Production Execution and Monitoring:
Monitor the implementation of monthly/ short-term/ long-term production plan for respective blocks on the basis of production plan by following the defined procedure; Review production and delivery plans on regular basis with the team members; Resolve/ escalate concerns (OOS, OOT, RM issues) in discussion with respective/ concerned departments; Participate in verification of compliance of different production processes to relevant statutory and regulatory guidelines and design of risk-mitigation plans along with cross functional teams; Provide inputs for preparation of MIS reports; Review and approve batch manufacturing record (BPCR / BPR) and SOP's.
Operational Excellence:
Participate to gather inputs from different teams such as R&D, Quality, Regulatory Affairs, SCM, TSD, EHS as required for implementation of improvement initiatives; Monitor the implementation of identified improvement initiatives with respect to cost, quality and productivity.
Audits and Compliance:
Participate in audit processes with plant production and cross functional teams for relevant audits; Participate in discussions related to compliance/ observations from all relevant audits; Monitor the implementation of CAPA, as committed.

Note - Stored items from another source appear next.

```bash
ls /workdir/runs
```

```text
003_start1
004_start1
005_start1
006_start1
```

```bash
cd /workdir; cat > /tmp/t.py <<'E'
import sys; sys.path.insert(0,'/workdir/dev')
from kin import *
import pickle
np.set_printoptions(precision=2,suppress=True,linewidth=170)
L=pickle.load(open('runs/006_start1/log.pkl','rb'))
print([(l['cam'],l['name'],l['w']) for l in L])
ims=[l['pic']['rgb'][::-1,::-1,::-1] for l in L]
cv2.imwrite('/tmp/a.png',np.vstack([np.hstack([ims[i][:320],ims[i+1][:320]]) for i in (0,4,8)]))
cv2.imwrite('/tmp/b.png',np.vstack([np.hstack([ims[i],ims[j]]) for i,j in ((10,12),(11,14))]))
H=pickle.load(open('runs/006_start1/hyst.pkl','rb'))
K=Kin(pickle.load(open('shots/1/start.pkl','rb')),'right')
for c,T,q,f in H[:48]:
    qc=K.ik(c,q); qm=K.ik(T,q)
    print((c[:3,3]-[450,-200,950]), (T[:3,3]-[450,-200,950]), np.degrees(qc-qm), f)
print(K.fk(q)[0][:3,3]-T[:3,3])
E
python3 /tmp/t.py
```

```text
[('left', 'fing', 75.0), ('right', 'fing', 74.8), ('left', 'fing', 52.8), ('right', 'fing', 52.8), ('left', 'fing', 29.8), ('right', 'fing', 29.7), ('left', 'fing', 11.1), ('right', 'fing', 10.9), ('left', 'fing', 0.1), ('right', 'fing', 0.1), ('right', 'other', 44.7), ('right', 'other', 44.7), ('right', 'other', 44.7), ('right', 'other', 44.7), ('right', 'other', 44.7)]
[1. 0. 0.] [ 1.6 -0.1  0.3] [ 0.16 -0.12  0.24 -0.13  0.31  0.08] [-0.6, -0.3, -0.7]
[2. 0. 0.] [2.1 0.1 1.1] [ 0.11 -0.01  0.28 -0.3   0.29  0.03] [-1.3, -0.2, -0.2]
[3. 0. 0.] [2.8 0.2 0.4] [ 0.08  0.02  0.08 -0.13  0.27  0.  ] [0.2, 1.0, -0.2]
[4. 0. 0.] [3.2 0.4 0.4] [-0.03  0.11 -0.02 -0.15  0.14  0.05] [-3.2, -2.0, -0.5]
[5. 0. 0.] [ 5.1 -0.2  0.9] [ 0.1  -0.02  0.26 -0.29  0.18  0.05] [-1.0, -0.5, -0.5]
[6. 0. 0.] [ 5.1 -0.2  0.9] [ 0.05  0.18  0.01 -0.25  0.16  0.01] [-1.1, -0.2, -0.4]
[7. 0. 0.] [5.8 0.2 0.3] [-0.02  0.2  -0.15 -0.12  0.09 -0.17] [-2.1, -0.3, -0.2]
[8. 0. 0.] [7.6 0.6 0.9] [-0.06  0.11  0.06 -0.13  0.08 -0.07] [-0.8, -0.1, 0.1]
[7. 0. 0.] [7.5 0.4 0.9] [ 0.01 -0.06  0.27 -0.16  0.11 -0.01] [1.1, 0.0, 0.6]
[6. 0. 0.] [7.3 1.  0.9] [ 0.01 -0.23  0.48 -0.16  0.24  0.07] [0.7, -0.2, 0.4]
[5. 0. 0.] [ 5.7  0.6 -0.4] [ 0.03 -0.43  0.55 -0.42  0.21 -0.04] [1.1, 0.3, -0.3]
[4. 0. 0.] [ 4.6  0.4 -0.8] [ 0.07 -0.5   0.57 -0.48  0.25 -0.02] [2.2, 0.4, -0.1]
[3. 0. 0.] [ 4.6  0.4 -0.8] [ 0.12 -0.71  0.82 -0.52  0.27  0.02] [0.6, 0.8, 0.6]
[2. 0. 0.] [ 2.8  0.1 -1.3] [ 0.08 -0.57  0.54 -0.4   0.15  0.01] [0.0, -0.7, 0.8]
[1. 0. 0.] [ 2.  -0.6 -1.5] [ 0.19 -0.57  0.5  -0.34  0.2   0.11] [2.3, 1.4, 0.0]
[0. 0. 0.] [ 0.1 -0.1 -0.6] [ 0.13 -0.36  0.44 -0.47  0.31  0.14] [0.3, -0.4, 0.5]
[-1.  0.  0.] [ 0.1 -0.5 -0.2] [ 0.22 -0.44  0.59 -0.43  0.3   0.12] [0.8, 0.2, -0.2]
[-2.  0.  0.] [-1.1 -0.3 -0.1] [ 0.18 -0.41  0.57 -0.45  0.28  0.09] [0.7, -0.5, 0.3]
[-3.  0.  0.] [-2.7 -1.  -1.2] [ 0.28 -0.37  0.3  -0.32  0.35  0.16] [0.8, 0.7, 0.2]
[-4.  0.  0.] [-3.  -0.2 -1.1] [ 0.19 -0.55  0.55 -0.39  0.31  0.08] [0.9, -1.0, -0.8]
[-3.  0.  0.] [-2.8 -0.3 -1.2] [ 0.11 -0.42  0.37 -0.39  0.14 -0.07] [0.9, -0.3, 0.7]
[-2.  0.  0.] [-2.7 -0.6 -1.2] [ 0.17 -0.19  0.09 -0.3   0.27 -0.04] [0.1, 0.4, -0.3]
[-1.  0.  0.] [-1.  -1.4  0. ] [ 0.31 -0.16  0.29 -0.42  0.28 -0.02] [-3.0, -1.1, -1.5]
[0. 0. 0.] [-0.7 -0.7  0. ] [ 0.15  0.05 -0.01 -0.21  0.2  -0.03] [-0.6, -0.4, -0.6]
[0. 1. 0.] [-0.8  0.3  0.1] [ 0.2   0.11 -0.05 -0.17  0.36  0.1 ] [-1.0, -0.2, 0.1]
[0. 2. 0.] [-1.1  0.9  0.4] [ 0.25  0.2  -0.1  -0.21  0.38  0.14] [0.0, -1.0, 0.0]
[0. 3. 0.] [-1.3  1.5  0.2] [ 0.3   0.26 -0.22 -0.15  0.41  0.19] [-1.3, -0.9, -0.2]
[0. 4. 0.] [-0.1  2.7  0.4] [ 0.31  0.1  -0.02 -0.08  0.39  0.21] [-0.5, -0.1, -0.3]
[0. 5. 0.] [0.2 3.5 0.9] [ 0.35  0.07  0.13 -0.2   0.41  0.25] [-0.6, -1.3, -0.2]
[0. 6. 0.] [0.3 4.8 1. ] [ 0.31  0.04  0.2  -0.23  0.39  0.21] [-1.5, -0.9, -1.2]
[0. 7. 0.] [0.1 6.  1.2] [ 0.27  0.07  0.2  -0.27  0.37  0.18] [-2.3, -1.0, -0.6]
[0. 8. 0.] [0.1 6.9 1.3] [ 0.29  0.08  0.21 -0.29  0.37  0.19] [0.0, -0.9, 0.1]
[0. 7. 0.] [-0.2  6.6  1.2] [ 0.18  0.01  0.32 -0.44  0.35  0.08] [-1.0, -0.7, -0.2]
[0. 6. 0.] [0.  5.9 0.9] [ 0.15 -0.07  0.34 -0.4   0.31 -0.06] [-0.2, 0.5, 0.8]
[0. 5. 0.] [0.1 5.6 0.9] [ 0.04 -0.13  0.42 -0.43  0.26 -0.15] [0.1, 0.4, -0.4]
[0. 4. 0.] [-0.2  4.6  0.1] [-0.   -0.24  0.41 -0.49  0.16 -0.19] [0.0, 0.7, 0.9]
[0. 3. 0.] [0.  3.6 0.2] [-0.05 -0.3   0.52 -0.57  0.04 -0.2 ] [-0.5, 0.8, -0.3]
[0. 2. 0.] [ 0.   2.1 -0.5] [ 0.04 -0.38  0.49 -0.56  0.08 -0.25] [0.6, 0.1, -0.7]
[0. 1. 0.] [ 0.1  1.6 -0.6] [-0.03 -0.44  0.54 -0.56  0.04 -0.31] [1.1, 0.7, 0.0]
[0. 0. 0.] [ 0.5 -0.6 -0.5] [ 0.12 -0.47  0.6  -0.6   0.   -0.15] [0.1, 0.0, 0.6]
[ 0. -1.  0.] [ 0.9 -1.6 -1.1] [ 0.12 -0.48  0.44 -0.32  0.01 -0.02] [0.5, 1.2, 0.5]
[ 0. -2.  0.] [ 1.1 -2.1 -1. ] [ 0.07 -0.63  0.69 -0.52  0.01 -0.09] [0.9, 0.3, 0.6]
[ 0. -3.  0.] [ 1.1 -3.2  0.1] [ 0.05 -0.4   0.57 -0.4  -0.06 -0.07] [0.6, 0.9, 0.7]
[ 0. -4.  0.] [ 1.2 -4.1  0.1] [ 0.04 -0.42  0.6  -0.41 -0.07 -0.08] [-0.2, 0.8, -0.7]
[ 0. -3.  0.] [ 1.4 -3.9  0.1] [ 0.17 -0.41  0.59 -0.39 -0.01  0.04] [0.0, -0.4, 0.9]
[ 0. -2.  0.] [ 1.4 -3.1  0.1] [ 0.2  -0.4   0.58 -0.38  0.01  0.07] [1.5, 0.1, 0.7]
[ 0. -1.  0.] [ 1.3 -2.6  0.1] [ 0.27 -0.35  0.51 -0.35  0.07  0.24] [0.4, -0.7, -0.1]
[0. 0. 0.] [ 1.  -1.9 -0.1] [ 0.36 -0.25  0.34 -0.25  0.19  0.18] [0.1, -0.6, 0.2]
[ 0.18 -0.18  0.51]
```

New Product Development and Launch Support:
Follow up with plant teams for timely manufacturing of exhibit/ validation batches along with R&D team; Participate in assessment of resource requirement for scale-up in co-ordination with TSD/ R&D and propose changes/ modifications to ease scale-up requirements; Monitor and review timely execution of exhibit, pre-validation, validation and launch batches; Share inputs with Production Head for commercialization of product developed based on validation/ exhibit batches.
Candidate Profile:
B.Pharm, M.Pharm
Experience : minimum of 9 years of experience with exposure to formulation manufacturing with minimum of 5 years of prior experience in pharma industry for regulated markets.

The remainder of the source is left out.